Cut the raw data 'xx/data.txt' into word-wise sequence (split the word). The default name of output word-wise sequence is 'xx/cut.txt'.
python3 setup/cut_word.py --input datasets/ --output datasets/ --stopword stopword.txt
Derive the vocabulary.
if [[ ! -d feature/word_wise ]]; then
mkdir -p feature/word_wise/
fi
python3 setup/word_to_id.py --input ./datasets/train --output ./feature/word_wise/
Derive the TF-IDF features.
if [[ ! -d feature/word_wise/tf-idf/ ]]; then
mkdir -p feature/word_wise/tf-idf/
fi
python3 setup/tf_idf.py --input datasets/ --output feature/word_wise/tf_idf --vocabulary feature/word_wise/word2id.pkl
Derive word2vec.
if [[ ! -d feature/word_wise/word2vec/ ]]; then
mkdir -p feature/word_wise/word2vec/
fi
python3 setup/word2vec.py --input datasets/train/ --output feature/word_wise/word2vec/word2vec.embedding --vocabulary feature/word_wise/word2id.pkl --dim 1024 --epoch 10 --window 10 --min_count 100 --workers 8
In char-wise, we consider single character instead of words. In this way, the size of vocabulary can be reduced dramatically. Derive the vocabulary.
if [[ ! -d feature/char_wise ]]; then
mkdir -p feature/char_wise/
fi
python3 setup/word_to_id.py --input ./datasets/train --output ./feature/char_wise/ --char
Train naive-bayes (Gaussian) based on TF-IDF features.
if [[ ! -d model/naive_bayes/checkpoint ]]; then
mkdir -p model/naive_bayes/checkpoint
fi
python3 model/naive_bayes/naive_bayes.py --input feature/word_wise/tf_idf/train/ --checkpoint model/naive_bayes/checkpoint/nb_tf_idf.clf --sparse
Use naive-bayes (Gaussian) for prediction.
if [[ ! -d prediction ]]; then
mkdir prediction
fi
python3 model/naive_bayes/naive_bayes.py --input feature/word_wise/tf_idf/test/ --test prediction/naive_bayes_pred.txt --checkpoint model/naive_bayes/checkpoint/nb_tf_idf.clf --sparse
Train MLP based on TF-IDF features. Due to computation limit, MLP can't use the whole TF-IDF features as input. Hence the features should be clipped.
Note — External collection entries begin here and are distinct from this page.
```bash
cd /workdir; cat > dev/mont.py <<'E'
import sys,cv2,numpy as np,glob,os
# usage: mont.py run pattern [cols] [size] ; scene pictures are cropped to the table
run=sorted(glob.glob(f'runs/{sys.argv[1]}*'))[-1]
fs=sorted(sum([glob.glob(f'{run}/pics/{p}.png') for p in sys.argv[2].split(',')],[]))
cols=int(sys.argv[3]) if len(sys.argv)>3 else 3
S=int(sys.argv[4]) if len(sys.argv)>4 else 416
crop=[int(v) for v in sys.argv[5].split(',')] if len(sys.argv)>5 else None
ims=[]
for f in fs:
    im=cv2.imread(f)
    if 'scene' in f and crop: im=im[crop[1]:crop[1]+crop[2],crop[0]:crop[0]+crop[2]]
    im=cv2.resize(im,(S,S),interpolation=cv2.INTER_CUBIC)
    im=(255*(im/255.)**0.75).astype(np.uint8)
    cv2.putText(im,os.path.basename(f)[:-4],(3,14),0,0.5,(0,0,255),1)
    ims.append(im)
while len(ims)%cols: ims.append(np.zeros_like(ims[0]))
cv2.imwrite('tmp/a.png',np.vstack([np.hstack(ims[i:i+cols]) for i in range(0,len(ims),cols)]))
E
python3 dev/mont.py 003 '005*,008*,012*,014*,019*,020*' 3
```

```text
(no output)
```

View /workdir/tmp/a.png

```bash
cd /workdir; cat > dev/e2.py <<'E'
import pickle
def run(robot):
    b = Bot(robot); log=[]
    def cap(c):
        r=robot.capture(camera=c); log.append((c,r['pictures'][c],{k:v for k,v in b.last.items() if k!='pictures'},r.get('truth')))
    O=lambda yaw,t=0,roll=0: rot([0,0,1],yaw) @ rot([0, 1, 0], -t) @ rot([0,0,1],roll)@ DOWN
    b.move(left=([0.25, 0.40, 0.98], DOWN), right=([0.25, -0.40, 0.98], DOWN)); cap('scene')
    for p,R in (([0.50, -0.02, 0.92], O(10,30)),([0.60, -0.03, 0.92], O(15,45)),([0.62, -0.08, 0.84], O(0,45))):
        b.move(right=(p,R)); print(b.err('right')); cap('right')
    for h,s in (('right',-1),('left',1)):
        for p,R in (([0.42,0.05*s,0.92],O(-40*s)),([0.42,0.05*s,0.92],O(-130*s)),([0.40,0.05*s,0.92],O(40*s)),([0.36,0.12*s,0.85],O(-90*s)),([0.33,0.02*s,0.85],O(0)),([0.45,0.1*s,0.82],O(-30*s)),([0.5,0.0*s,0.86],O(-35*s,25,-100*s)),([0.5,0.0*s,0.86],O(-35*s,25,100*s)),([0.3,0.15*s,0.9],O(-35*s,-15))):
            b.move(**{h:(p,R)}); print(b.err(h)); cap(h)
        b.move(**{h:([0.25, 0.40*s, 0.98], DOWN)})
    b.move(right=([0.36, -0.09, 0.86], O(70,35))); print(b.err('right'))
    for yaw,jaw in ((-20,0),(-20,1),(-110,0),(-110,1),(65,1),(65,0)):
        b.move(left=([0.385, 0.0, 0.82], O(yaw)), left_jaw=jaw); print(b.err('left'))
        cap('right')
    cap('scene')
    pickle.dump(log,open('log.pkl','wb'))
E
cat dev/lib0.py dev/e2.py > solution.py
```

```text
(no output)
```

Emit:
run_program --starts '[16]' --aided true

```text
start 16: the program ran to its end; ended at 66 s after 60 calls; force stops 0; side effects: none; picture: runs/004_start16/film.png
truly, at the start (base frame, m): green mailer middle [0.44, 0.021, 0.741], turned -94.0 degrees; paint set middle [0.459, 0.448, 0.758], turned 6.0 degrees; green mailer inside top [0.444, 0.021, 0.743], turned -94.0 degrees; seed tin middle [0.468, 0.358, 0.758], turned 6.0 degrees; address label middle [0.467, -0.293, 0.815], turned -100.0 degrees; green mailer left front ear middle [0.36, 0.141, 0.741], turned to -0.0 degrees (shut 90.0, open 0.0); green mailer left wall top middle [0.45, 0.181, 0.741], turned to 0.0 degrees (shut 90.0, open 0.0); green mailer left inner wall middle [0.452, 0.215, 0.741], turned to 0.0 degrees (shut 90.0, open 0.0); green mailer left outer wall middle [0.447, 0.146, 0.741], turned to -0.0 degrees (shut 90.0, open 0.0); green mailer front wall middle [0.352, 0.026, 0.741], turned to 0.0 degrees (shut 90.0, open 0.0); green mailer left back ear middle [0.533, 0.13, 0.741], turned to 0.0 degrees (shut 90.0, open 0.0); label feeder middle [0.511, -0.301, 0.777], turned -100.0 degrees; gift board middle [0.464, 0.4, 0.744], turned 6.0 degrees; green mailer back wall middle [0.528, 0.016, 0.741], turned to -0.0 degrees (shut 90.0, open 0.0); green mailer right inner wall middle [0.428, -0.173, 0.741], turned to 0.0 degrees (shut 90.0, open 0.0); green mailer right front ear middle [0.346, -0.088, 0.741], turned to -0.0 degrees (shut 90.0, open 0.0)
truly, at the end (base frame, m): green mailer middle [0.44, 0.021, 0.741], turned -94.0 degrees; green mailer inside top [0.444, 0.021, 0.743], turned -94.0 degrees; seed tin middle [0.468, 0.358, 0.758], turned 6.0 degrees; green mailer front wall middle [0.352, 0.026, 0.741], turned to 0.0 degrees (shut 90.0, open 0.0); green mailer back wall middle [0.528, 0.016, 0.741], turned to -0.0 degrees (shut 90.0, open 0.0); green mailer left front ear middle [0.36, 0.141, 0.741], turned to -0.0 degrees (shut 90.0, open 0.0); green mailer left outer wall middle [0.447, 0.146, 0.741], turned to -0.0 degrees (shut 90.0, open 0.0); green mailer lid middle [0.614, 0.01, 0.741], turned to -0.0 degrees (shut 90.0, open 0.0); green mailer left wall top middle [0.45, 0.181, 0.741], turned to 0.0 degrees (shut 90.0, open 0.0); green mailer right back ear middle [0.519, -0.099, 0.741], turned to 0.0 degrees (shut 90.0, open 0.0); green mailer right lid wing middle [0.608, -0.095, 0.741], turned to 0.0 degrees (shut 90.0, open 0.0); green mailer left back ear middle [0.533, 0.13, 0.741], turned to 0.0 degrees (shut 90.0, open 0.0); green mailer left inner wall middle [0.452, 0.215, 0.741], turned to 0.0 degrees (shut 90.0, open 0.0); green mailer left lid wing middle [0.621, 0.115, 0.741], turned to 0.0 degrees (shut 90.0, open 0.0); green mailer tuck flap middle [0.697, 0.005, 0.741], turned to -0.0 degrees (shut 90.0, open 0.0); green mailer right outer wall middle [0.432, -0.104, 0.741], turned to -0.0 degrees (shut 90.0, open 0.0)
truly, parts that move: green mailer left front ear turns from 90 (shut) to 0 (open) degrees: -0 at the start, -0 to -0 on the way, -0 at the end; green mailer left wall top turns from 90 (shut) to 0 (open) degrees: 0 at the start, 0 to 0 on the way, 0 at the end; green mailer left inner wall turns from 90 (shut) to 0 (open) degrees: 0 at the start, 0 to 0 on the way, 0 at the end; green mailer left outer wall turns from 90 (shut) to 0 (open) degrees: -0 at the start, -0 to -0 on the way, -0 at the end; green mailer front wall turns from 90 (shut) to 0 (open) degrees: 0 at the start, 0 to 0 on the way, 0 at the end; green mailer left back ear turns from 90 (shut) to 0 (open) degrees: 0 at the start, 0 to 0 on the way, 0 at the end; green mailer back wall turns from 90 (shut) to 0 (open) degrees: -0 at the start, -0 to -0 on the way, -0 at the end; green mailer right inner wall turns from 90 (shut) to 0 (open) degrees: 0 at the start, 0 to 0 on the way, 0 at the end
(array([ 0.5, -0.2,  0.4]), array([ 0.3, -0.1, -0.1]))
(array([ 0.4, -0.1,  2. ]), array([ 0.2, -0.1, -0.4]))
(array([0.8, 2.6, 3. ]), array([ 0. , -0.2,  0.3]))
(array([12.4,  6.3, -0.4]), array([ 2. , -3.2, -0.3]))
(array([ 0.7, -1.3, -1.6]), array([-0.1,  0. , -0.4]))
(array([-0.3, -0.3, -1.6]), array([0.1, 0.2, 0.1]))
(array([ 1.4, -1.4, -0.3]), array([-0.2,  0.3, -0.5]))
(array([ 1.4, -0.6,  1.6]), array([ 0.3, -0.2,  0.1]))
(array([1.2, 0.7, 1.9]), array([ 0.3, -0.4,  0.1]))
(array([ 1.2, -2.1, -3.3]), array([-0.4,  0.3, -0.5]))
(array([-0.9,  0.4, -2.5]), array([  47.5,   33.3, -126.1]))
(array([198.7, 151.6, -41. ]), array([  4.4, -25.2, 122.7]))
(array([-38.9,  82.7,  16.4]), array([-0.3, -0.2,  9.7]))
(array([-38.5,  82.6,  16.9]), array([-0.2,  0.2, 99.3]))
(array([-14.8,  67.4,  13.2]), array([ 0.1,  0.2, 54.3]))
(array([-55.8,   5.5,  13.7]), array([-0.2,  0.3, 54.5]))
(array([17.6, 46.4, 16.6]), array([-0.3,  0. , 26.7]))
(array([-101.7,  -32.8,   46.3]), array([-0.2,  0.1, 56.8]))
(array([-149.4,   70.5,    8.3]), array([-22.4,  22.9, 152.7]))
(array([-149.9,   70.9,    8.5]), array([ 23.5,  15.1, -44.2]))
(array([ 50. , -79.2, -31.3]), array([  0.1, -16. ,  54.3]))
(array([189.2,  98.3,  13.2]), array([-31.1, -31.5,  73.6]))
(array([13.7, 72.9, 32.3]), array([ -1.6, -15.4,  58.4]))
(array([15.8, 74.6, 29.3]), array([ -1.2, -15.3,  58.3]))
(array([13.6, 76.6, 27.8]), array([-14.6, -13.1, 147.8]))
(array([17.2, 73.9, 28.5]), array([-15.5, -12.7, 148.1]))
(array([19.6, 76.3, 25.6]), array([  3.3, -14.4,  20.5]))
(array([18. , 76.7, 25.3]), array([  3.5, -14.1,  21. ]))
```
if [[ ! -d model/mlp/checkpoint ]]; then
mkdir -p model/mlp/checkpoint
fi
python3 model/mlp/mlp.py --input feature/word_wise/tf_idf/train --feature 20000 --epoch 5 --batch 16 --hidden_dim 256 --neg_sample 0.1 --checkpoint model/mlp/checkpoint/mlp_tf_idf.clf --save_every 1000 --print_every 200 --cuda --sparse
Use MLP for prediction.
if [[ ! -d prediction ]]; then
mkdir prediction
fi
python3 model/mlp/mlp.py --input feature/word_wise/tf_idf/test --output prediction/mlp_tf_idf_pred.txt --feature 20000 --batch 16 --hidden_dim 256 --checkpoint model/mlp/checkpoint/mlp_tf_idf.clf --cuda --sparse --test
Train MLP based on word2vec features. One can use MLP as a baseline to evaluate other deep learning algorihtms based on word2vec features. The MLP utilizes the mean vector (mean-pooling) of sentences to predict directly.
if [[ ! -d model/mlp/checkpoint ]]; then
mkdir -p model/mlp/checkpoint
fi
python3 model/mlp/mlp.py --input feature/word_wise/word2vec/train --epoch 5 --batch 16 --hidden_dim 256 --checkpoint model/mlp/checkpoint/mlp_word2vec.clf --save_every 1000 --print_every 200 --cuda
Use MLP for predicting.
if [[ ! -d prediction ]]; then
mkdir prediction
fi
python3 model/mlp/mlp.py --input feature/word_wise/word2vec/test --output prediction/mlp_word2vec_pred.txt --batch 16 --hidden_dim 256 --checkpoint model/mlp/checkpoint/mlp_word2vec.clf --cuda --test
CharCNN treat every character as an input vector, and impose convolution operator through the entire sentence. To implement charCNN, all the sentences should be padding to the same length. Hence, a <PAD>
token should be added in vocabulary to denote the padding characters.
if [[ ! -d model/char_cnn/checkpoint ]]; then
mkdir -p model/char_cnn/checkpoint
fi
python3 model/char_cnn/char_cnn.py --input datasets/train/ --vocabulary feature/char_wise/word2id.pkl --kernel 5,7,9 --embed_dim 1024 --word_num 8192 --hidden_dim 1024 --keep_prob 0.5 --learning_rate 1e-3 --checkpoint model/char_cnn/checkpoint/char_cnn.ckpt --save_every 1000 --print_every 100 --sequence_length 1024
ROC and AUC evaluation of a model.
python3 evaluation/roc.py --input datasets/test --prediction prediction/char_cnn_pred.txt,prediction/mlp_word2vec_pred.txt,prediction/mlp_tf_idf_pred.txt,prediction/naive_bayes_pred.txt --name Char\ CNN,MLP-Word2Vec,MLP-TF-IDF,Naive\ Bayes
This project serves as the submission of SJTU EE448 assignment.